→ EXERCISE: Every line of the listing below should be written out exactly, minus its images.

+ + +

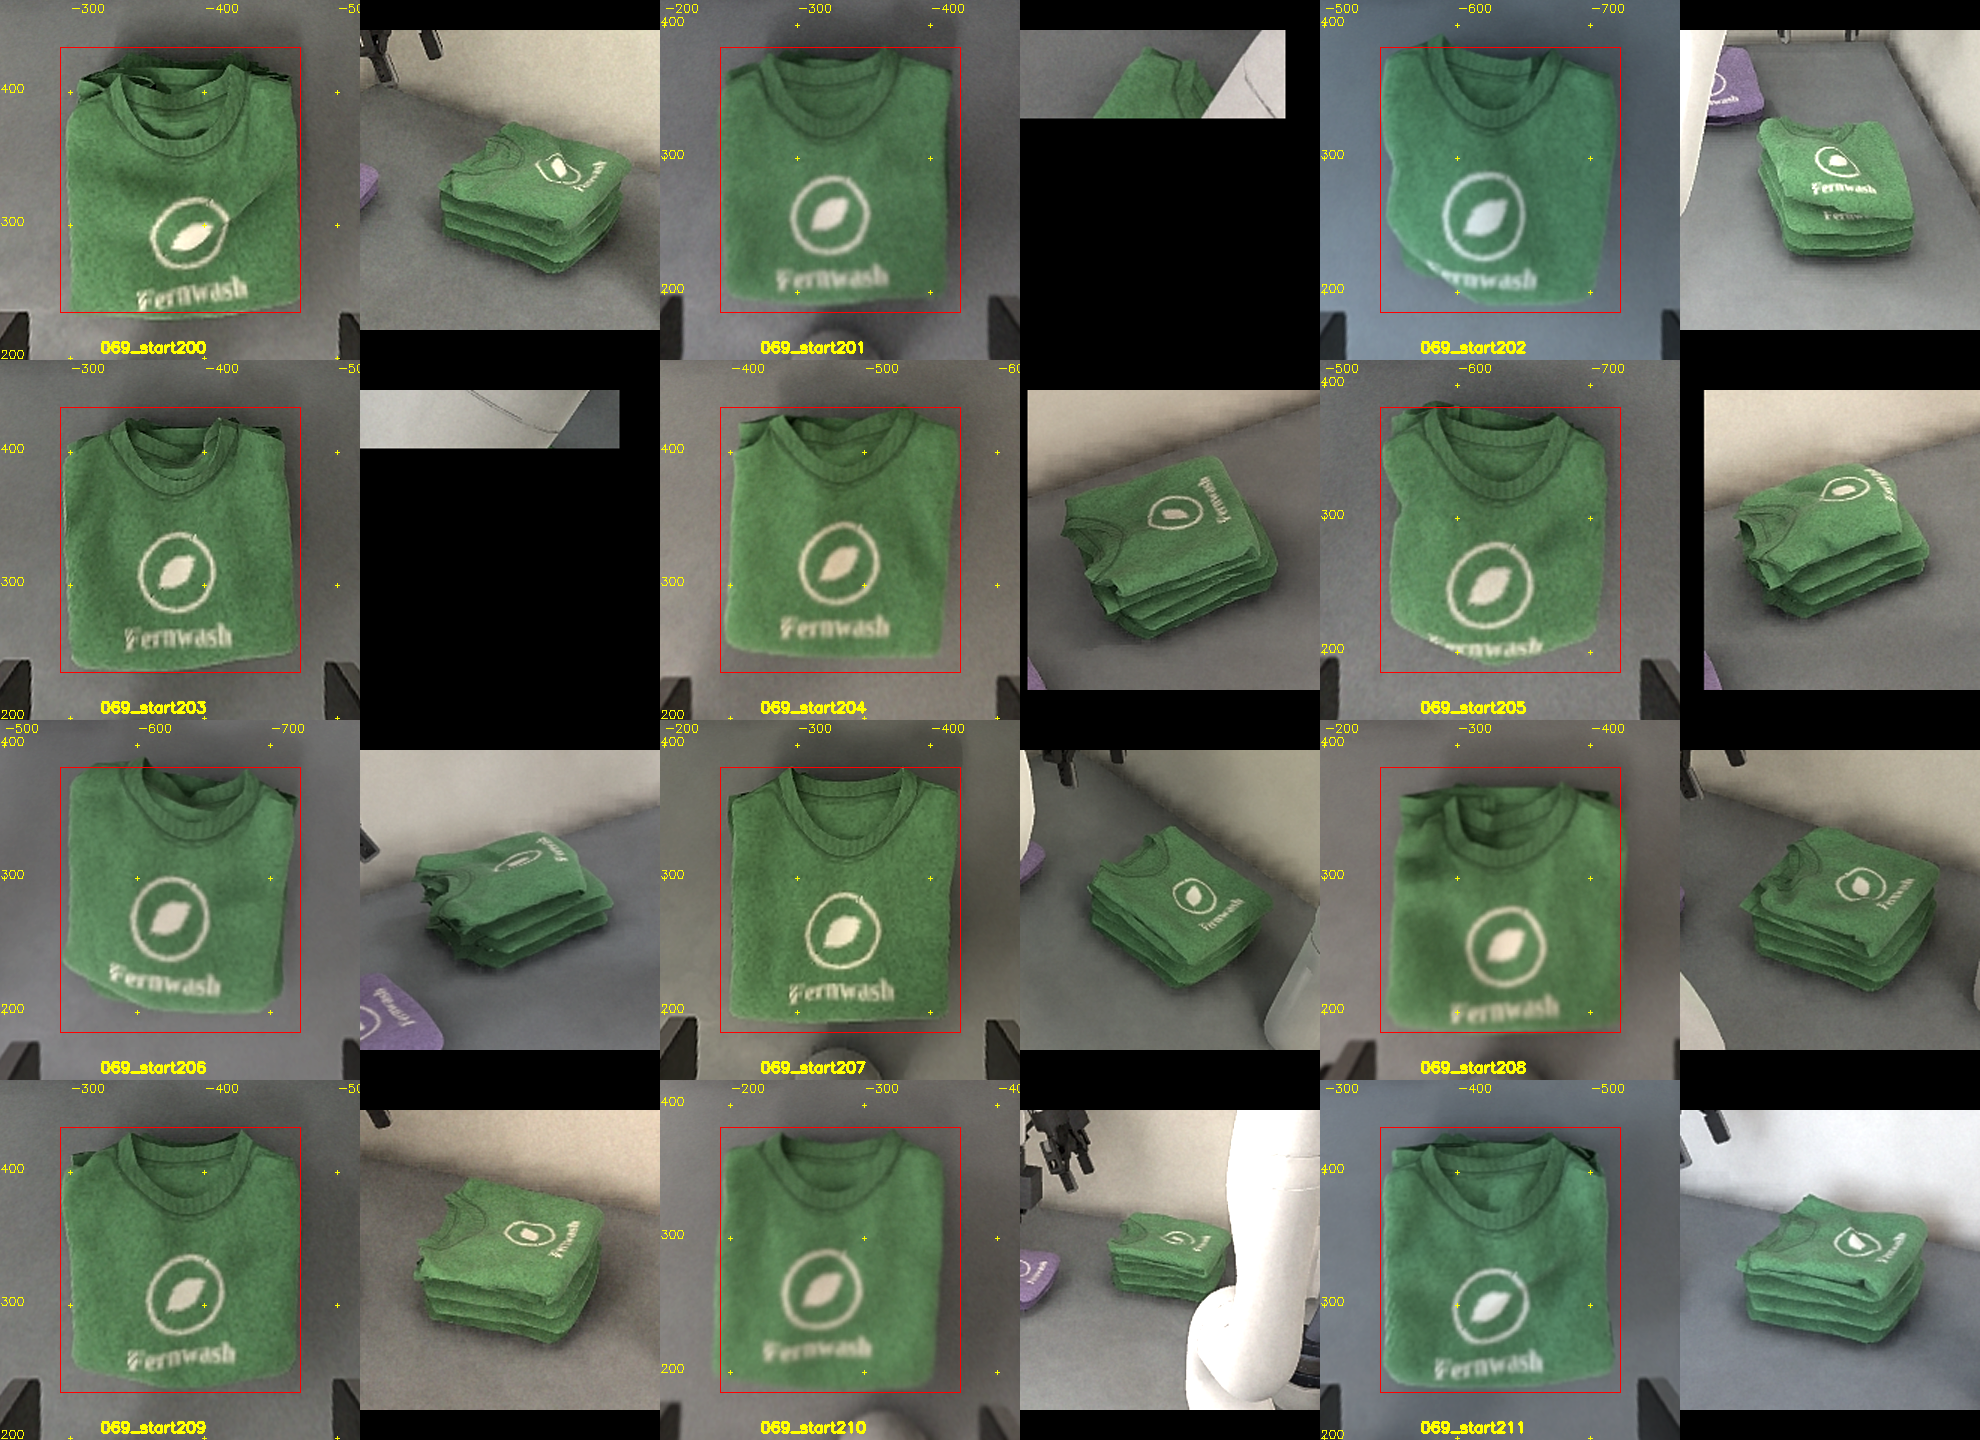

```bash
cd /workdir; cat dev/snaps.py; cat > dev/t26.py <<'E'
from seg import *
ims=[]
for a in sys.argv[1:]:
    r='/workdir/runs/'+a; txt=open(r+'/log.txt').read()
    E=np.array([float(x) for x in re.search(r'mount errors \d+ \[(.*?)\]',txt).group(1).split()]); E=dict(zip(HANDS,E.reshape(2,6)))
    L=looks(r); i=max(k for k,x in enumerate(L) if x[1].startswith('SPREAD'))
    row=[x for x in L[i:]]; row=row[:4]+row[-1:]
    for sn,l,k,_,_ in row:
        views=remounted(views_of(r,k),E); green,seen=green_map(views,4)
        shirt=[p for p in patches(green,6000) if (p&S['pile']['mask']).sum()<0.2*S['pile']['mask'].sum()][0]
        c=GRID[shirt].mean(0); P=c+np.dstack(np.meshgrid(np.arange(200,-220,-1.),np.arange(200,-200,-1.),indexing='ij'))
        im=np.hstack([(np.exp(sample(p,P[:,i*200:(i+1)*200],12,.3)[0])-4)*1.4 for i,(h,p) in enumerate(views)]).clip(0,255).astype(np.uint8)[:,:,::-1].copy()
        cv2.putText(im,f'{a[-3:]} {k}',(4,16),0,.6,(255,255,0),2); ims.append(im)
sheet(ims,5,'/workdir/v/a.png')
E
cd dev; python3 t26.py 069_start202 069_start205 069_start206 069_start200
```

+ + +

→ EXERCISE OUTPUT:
```bash
cd /workdir; cat dev/snaps.py; cat > dev/t26.py <<'E'
from seg import *
ims=[]
for a in sys.argv[1:]:
    r='/workdir/runs/'+a; txt=open(r+'/log.txt').read()
    E=np.array([float(x) for x in re.search(r'mount errors \d+ \[(.*?)\]',txt).group(1).split()]); E=dict(zip(HANDS,E.reshape(2,6)))
    L=looks(r); i=max(k for k,x in enumerate(L) if x[1].startswith('SPREAD'))
    row=[x for x in L[i:]]; row=row[:4]+row[-1:]
    for sn,l,k,_,_ in row:
        views=remounted(views_of(r,k),E); green,seen=green_map(views,4)
        shirt=[p for p in patches(green,6000) if (p&S['pile']['mask']).sum()<0.2*S['pile']['mask'].sum()][0]
        c=GRID[shirt].mean(0); P=c+np.dstack(np.meshgrid(np.arange(200,-220,-1.),np.arange(200,-200,-1.),indexing='ij'))
        im=np.hstack([(np.exp(sample(p,P[:,i*200:(i+1)*200],12,.3)[0])-4)*1.4 for i,(h,p) in enumerate(views)]).clip(0,255).astype(np.uint8)[:,:,::-1].copy()
        cv2.putText(im,f'{a[-3:]} {k}',(4,16),0,.6,(255,255,0),2); ims.append(im)
sheet(ims,5,'/workdir/v/a.png')
E
cd dev; python3 t26.py 069_start202 069_start205 069_start206 069_start200
```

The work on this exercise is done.